Tesco has revealed the first quarterly rise in sales in three years, while full-year operating profits returned back to the black to reach £1.05bn, up from a property-driven loss of £5.75bn last year. Here’s how the City reacted.
Phil Dorrell, partner at Retail Remedy, said CEO Dave Lewis had made “great strides” in focusing Tesco on being a good retailer again. “Some may criticise the pace of change at Tesco, but Lewis is now captain of a far steadier ship than the one he took on. Deep change was needed and that is what Lewis has delivered to date.”
But he also warned: “The elephant in the room is surplus space. Tesco have the biggest space challenge of all the grocers and have yet to identify anything convincing to fill it with. Investment in price and price perception still needs to be recovered. We are yet to see how Lewis intends to do this. Higher volumes would solve the problem but these are hard to come by in the current market. A resurgent Morrisons, hungry discounters, a stronger Co-op and Sainsburys holding course, all come together to make a marketplace where complacency is very dangerous. Tesco won’t return to the profitability of a pre-Clarke era, but it can be a highly profitable business in the medium term.”
John Ibbotson of Retail Vision hailed the results as an “extraordinary feat – turning around an oil tanker in a very tight spot”. He added: “Yes, the turnaround is painfully slow, but for the Tesco behemoth to have begun its pivot without hitting the rocks is a huge achievement. For a brand that last year posted the largest ever loss on the UK high street, the return to sales growth for the first time in more than three years feels like a transformation.
“Dave Lewis has made some tough decisions, stopped the rot and halved the decline in Tesco’s market share. Its rate of growth is still paltry compared to that of Sainsbury’s and the discounters, and the future promises low profits and slow sales growth. But given the huge challenges Tesco faces, this performance looks little short of visionary.”
Shore Capital’s Clive Black said: ”Compared to its near all-time record asset impaired losses of 2015, Tesco’s 2016 preliminary results are positively boring.
“The key word here though is ‘positively’, as one year on from a day of reckoning, Tesco has reported material steps forward on a road to recovery and, hopefully, a better place for its long-only investors. Dave Lewis, the group’s likeable CEO, deserves considerable credit for steering this near retail shipwreck to calmer waters, where the group’s ‘engineers’, can and are now making progress.”

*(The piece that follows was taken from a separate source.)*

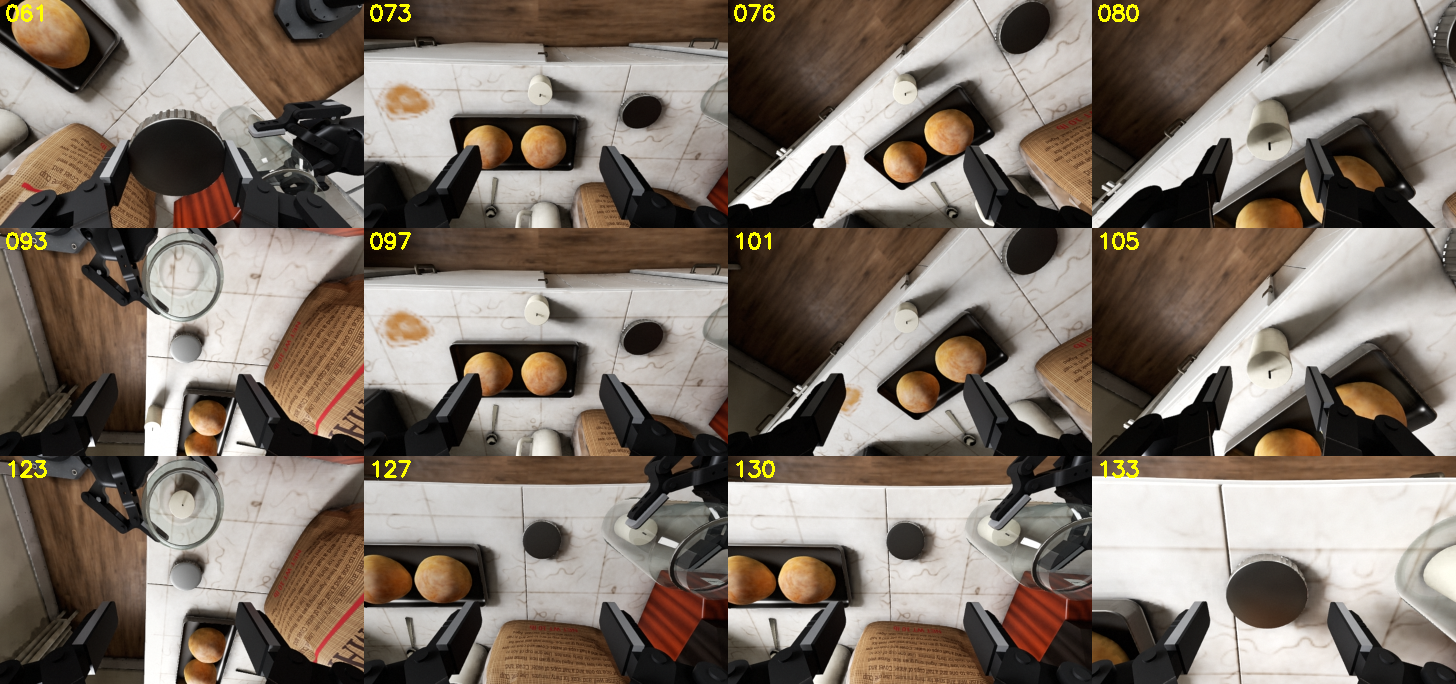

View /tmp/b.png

Arnauld Joly at Société Généralé said Tesco showed “encouraging progress”, though higher-than-expected net debt of £5.1bn against consensus expectation of £4.8bn was a “disappointment”.
Bernstein’s Bruno Monteyne commented: ”This is a great update from Tesco looking backwards: solid sales and volume growth, and marginally beating consensus.”
However, he called Tesco’s profit guidance for next year “disappointing”. “Tesco is not really guiding for profit improvements but for profit stagnation despite the tail winds from buying back leases,” he said.
Ray Gaul, vice president of research and analytics at Kantar Retail said the annual results are ”designed to heat up investor sentiment”. He said: ”Once under pressure on all fronts, Lewis and his team have given the company some breathing room, particularly on the balance sheet. The group has sold both profitable and unprofitable business units to refocus on the core UK grocery business and reduced indebtedness by a whopping £6.2bn .
“With investments in better pricing, a more attractive fresh produce and clothing offer, and improvements in staff motivation and service, Tesco is seeing footfall and shopper growth in all parts of the UK grocery business. Tesco’s shares were trading at multi-year lows ahead of Tesco’s last financial announcement but are now rising steadily as the news coming out of Tesco goes from good to better.”
Catherine Shuttleworth of shopper and retail marketing agency Savvy forsees success if Tesco ”can bring back the human and cheeky side of its brand, which defined it through its rise to dominance in the 90s, we believe it can regain the trust and respect of shoppers. The next 6 months will be key in proving the recovery can keep building momentum. It if does, that will put the likes of Asda and Morrisons under more pressure still.”